Figure 1. UV-Vis absorbance spectrum of the AuNPs
Table 1. Particle size and Zeta potential of AuNPs
Pyrite
The XRD patterns of natural and artificial pyrite before and after thermal modification were characterised in our previous study (Fu et al., Reference Fu, Wu, Liu, Li, Li, Zhang and Wan2024). N-Py and S-Py align closely with the PDF card [JCPDS card no. 71-2291; powder diffraction file from the International Centre for Diffraction Data (http://www.icdd.com/)] of pyrite, indicating their high purity.

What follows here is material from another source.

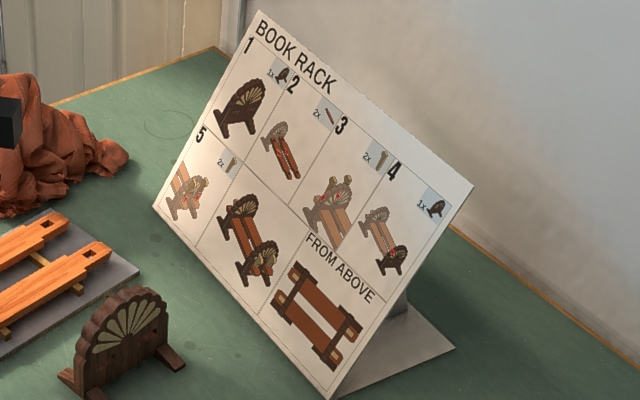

The XRD peaks of N-Py-100–300 and S-Py-100–300 occupy approximately the same positions with the main peak of pyrite, which is probably due to the relatively low content of oxidised pyrite resulting from the low temperature of the thermal modification. No other minerals were detected. The highest peak occurs at the (121) crystal face of N-Py-400, which exhibits the best crystallinity. It has been noted that a thermal modification temperature of 400°C significantly enhances the magnetic recovery of pyrite to 80% (Waters et al., Reference Waters, Rowson, Greenwood and Williams2008), potentially contributing to the superior adsorption effect of N-Py-400 in the adsorption experiments with AuNPs (refer to the section on Pyrite after thermally modified oxidation, above). S-Py-400 corresponds to the standard PDF card of magnetite (JCPDS card no. 88-0315), indicating a phase transformation to magnetite. N-Py-500–800 and S-Py-500–800 which develop new crystalline facets such as (110), (024), (231) and (130), correlate with hematite (JCPDS card no. 72-0469), marking a transformation in the main composition of the sample from pyrite to hematite after calcination above 500°C (Li, Reference Li2016).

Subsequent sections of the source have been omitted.